The innermost layer (tunica intima) of the aorta is made up of one layer of endothelial cells. Just like all cells, endothelial cells are are enclosed by a biological membrane consisting of a phospholipid bilayer. Per glycerophospholipid, two fatty acyl chains are esterified, which yield a roughly cylindrical molecule (the hydrocarbon region) that can easily pack in parallel to form extended sheets of membranes. A particularly central quantity is the area (A) per lipid molecule, which denotes the cross-section of the cylindrical space occupied by a phospholipid. Various studies of fully hydrated, fluid phase, model phosphatidylcholine bilayers have demonstrated that introducing one or more carbon-cabon cis double bonds into the saturated acyl chains will increase the cross-sectional area (A) by approximately 18%. Thus, an 8.5% increased interchain distance results in a 33% decreased attraction energy per pair of fatty acyl carbon atoms. Consequently, due to reduced van der Waals interactions, an increased interchain distance of a phospholipid results in more membrane flexibility.
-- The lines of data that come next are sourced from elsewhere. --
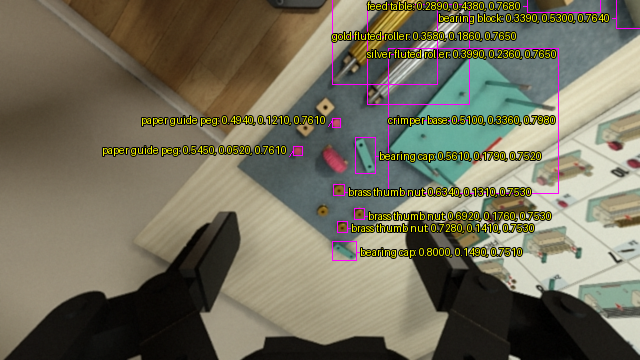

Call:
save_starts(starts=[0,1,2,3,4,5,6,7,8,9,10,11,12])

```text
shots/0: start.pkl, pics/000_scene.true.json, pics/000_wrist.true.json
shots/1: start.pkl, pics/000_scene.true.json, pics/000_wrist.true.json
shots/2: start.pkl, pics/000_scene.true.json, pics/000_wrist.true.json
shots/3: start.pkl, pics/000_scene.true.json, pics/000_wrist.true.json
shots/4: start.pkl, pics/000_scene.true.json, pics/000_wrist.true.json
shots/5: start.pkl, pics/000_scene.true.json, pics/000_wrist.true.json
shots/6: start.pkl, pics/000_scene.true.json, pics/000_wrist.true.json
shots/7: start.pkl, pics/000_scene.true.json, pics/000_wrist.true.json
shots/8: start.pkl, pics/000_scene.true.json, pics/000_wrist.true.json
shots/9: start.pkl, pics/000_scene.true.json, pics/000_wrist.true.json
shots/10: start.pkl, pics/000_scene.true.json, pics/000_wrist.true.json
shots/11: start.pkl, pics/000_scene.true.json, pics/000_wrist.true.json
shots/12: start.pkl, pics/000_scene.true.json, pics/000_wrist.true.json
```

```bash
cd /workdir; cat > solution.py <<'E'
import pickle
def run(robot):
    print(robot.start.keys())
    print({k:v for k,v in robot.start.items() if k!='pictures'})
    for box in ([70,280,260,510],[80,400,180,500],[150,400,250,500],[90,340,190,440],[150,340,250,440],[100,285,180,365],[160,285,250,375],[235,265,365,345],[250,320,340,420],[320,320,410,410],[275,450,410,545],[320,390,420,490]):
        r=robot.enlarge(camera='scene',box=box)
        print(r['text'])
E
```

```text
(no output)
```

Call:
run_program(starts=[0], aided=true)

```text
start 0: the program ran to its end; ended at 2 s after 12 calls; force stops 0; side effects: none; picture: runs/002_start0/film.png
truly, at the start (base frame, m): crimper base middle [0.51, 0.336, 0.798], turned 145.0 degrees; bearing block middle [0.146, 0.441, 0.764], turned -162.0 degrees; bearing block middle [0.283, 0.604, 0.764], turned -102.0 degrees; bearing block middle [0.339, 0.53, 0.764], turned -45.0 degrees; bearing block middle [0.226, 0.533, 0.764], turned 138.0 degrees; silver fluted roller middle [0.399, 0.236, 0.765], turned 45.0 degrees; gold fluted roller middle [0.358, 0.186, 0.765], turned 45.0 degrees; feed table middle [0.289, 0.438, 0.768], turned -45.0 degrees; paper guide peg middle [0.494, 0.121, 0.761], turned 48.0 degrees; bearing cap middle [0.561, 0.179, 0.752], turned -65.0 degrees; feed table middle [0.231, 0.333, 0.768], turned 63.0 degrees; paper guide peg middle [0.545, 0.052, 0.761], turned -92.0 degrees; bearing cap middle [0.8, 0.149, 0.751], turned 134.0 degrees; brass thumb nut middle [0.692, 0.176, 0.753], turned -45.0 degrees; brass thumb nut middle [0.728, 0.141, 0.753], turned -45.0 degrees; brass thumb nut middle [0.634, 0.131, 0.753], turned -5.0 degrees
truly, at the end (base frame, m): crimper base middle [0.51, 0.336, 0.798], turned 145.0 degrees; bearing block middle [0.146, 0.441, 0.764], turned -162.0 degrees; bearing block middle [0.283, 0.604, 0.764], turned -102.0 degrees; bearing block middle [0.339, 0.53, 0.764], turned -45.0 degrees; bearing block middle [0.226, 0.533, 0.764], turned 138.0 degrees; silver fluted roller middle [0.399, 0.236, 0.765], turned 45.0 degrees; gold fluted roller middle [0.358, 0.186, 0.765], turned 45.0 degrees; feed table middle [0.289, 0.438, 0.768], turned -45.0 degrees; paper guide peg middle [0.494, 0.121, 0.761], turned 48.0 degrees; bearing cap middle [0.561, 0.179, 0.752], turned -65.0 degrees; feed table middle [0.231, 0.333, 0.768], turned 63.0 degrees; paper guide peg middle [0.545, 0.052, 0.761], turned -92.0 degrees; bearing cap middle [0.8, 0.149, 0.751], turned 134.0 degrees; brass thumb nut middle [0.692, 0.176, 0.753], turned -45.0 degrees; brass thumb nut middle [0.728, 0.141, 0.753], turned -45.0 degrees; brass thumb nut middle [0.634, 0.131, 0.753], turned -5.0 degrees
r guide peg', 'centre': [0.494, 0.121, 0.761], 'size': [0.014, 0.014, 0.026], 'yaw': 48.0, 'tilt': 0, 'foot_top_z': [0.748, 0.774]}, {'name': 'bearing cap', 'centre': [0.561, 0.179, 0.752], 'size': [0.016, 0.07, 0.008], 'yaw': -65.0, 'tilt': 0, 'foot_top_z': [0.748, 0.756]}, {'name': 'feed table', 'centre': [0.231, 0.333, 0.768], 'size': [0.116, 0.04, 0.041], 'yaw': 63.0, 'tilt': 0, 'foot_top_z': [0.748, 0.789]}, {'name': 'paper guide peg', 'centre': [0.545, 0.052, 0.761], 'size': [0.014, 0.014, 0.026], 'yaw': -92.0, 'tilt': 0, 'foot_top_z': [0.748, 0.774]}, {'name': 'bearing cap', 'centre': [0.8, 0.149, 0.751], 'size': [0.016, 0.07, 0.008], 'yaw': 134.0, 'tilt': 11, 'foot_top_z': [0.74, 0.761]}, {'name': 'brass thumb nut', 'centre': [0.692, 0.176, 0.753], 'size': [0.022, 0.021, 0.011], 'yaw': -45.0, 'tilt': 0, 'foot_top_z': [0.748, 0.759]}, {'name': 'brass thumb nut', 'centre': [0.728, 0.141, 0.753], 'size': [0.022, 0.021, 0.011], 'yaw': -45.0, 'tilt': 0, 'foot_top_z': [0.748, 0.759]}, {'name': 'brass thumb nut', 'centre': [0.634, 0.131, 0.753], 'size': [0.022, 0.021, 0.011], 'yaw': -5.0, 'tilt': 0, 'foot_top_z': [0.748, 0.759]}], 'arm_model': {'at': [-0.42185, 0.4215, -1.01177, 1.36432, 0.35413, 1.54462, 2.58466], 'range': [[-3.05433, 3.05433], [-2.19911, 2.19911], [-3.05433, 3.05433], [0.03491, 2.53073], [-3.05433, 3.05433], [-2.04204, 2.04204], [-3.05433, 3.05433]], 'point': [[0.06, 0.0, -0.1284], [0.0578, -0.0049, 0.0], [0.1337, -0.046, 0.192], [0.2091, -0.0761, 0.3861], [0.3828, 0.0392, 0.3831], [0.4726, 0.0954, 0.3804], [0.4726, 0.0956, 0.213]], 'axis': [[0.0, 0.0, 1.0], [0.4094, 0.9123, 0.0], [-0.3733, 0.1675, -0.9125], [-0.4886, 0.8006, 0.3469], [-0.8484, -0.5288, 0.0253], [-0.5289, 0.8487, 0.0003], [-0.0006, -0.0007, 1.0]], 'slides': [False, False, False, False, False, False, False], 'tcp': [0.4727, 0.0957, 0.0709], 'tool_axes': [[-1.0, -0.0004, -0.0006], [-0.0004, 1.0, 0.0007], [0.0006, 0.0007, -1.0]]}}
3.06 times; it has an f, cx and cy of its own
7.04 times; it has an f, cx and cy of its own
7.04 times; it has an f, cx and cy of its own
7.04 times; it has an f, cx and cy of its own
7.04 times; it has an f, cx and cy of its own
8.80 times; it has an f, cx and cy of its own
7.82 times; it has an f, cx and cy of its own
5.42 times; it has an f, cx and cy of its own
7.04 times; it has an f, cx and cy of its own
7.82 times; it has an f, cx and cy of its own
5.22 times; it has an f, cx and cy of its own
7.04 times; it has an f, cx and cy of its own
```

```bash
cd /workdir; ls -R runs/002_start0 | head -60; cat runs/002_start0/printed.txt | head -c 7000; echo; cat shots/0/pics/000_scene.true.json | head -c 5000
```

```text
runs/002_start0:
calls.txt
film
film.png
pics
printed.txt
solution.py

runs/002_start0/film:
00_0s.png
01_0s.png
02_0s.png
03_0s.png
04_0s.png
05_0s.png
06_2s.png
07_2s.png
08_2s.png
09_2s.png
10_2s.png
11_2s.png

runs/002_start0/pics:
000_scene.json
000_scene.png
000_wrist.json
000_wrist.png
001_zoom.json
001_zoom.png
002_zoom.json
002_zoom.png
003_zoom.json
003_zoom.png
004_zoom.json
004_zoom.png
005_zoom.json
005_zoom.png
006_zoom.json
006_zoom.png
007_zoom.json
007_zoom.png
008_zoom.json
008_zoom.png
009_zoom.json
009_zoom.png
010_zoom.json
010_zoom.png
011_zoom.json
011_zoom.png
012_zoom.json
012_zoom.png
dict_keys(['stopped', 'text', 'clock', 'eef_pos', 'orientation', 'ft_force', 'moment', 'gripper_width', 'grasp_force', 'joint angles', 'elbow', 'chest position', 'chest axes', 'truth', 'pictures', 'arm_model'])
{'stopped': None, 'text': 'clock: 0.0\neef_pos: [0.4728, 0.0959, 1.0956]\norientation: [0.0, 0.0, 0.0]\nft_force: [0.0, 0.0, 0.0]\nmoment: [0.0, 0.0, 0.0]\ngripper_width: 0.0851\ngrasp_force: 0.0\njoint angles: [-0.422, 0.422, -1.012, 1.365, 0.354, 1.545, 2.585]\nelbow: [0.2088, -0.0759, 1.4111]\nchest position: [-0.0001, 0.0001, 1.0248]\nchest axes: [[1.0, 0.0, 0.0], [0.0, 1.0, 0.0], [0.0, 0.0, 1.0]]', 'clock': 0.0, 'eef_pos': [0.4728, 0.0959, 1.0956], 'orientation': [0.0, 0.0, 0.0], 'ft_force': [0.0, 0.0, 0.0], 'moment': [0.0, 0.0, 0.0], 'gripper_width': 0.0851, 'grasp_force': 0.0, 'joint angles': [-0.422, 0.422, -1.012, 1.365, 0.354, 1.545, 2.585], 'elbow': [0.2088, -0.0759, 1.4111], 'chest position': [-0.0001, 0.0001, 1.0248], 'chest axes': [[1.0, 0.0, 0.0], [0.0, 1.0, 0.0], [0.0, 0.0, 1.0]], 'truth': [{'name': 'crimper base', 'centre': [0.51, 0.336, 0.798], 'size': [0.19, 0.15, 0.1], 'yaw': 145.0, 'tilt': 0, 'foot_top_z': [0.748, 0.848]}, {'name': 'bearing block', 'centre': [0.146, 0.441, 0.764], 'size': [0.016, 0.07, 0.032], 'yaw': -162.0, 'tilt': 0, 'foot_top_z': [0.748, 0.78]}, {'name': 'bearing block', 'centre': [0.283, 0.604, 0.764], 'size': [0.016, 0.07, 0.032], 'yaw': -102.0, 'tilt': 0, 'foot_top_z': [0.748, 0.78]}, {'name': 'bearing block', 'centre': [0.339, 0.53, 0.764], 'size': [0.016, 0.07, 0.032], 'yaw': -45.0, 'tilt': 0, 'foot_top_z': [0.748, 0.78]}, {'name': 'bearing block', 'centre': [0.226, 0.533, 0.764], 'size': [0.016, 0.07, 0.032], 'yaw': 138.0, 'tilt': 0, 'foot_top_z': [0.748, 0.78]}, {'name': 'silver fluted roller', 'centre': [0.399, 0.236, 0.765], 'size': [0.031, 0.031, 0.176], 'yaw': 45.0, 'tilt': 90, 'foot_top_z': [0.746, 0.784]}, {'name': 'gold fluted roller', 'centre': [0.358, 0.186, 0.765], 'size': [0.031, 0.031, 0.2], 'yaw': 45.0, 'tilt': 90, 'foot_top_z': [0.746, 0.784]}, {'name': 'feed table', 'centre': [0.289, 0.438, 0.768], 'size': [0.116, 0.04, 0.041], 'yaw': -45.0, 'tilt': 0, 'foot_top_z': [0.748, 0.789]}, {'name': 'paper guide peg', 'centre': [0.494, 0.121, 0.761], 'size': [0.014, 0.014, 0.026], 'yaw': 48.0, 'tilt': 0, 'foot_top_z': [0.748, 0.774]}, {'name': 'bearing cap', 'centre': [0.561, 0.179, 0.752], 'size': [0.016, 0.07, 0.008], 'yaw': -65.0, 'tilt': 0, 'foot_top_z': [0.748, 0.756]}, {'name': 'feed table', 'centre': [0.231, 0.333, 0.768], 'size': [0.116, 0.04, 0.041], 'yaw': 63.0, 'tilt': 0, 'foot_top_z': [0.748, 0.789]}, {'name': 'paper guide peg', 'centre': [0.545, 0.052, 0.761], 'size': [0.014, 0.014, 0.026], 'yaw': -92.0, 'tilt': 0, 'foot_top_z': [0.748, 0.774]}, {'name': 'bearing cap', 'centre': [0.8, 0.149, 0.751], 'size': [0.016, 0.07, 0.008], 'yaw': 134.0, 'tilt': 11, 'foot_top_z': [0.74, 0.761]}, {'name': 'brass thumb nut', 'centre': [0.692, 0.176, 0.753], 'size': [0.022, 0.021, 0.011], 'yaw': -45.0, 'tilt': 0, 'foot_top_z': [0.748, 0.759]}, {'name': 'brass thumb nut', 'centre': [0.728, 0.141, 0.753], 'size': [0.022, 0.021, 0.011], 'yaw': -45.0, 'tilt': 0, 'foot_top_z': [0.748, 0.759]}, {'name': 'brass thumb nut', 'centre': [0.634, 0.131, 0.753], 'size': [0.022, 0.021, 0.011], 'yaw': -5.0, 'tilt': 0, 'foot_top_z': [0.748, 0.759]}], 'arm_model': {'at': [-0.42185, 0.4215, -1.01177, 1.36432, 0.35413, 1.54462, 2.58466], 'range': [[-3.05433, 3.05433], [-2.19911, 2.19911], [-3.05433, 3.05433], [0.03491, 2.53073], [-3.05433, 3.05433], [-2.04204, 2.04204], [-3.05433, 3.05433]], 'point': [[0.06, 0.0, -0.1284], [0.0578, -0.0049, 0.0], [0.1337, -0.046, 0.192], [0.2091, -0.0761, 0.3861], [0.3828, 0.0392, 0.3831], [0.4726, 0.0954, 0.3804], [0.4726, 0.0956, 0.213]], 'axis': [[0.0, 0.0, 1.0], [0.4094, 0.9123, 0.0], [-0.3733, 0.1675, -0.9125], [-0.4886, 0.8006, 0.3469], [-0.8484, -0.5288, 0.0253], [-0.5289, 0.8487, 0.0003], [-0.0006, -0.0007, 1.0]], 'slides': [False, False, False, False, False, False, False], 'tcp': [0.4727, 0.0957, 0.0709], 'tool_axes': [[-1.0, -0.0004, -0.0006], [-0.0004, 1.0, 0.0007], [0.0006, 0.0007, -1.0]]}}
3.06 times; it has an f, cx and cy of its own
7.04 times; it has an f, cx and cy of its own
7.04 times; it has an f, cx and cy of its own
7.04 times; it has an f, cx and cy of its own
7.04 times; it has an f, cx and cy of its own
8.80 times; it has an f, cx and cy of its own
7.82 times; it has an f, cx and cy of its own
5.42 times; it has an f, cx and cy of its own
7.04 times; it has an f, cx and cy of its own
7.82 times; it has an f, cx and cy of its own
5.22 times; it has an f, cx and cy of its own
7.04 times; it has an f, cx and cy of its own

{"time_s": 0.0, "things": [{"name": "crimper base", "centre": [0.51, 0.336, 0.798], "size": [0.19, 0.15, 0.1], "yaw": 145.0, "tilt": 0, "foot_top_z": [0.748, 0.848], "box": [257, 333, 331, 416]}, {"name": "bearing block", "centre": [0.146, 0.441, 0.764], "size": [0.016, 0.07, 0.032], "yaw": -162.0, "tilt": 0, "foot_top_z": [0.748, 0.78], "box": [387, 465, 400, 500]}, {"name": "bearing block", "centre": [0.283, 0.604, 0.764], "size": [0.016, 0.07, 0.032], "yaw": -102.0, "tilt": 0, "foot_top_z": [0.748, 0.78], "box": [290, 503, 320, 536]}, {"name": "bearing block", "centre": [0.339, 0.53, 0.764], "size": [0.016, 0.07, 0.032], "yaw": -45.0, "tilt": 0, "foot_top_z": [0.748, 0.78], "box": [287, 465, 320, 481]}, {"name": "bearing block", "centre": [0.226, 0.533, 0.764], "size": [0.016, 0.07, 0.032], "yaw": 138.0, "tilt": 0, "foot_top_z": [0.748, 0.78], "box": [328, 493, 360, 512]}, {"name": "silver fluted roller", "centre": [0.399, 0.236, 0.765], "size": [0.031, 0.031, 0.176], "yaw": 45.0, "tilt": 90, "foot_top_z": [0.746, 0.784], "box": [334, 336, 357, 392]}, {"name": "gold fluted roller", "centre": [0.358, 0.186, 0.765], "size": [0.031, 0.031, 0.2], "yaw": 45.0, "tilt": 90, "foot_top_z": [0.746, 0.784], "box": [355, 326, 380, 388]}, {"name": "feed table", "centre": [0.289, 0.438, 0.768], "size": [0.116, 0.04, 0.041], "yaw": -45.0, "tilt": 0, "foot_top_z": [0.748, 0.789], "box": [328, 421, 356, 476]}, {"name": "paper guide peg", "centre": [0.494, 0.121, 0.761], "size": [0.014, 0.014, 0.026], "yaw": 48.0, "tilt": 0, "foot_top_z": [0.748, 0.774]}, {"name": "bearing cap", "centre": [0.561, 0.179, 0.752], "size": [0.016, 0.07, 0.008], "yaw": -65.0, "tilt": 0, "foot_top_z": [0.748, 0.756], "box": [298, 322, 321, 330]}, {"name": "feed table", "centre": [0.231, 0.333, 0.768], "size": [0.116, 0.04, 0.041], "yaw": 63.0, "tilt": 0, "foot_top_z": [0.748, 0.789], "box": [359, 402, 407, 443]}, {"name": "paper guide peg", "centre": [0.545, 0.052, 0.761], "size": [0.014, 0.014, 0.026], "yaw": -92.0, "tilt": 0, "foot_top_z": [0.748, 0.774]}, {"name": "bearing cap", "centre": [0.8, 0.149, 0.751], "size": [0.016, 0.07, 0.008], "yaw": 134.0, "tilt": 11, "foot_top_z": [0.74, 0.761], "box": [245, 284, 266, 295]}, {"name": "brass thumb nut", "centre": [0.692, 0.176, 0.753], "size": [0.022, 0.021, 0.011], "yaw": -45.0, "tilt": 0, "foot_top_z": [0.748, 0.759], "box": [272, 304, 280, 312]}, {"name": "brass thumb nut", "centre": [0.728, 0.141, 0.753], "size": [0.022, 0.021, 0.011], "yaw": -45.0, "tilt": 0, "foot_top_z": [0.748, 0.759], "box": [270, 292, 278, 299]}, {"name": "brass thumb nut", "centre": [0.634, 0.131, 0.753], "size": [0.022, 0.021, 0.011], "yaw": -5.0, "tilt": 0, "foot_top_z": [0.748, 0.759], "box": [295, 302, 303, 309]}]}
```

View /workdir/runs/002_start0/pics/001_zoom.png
High level of fat in diet results in an increase in plasma saturated free fatty acid levels, which cause a decrease in long-chain polyunsaturated acyl chains in membrane bilayers, decreased membrane flexibility, a decrease in all functional Class 1 glucose transporters, and ultimately, a chronic reduced ATP production, which establishes an increased endothelial dysfunction. This may be the basis of the aortic rupture.
We speculate that aerobic exercise is essential for restoring flexibility to stiff membranes. Exercise training showed direct effects on the 'browning' of white fat through irisin. The function of brown adipose tissue is to transfer energy from fatty acids into heat. Because brown adipose tissue is more saturated than white adipose tissue, and because exercise burns mostly brown fat, exercise acts to reduce the body's saturated fatty acid content, and consequently, an increase in membrane flexibility.
For more detailed information read references 1, and 2.
1. Rob N.M. Weijers. Lipid composition of cell membranes and its relevance in type 2 diabetes. Curr Diabetes Rev 2012; 8: 390-400.
thank you all another explanation is that high level of dietary fats regardless of source and type increases bile production and therefore bile acids and salts. methionine is needed to produce cysteine for taurine formation which is needed to synthesis taurocholic acid, in turn shortage of methionine will be occurred , in that case elastine synthesis will be reduced. Elastine is necessary for aortic flexibility consequently.
Supplementation of methionine more than requirement and also methyl donor like choline in high dietary fat will reduce the incidence and in agreement with Weijer,s phospholipid synthesis enhances which is effective in this regard.
With regard to medium chain saturated fatty acids, lauric and capric acid, there are published reports of antiinflammatory benefit. I suspect that this benefit derives from their amphiphilicity, membrane stabilization, increase in zeta potential (to more negative values), increase in protein-water interfacial tension, and increase in microvascular perfusion. Further, I suggest that well-controlled prospective in vivo studies, would validate my speculation. A major part of the antiinflammatory, pleiotropic properties of ascorbic acid, are likely to be based on similar considerations.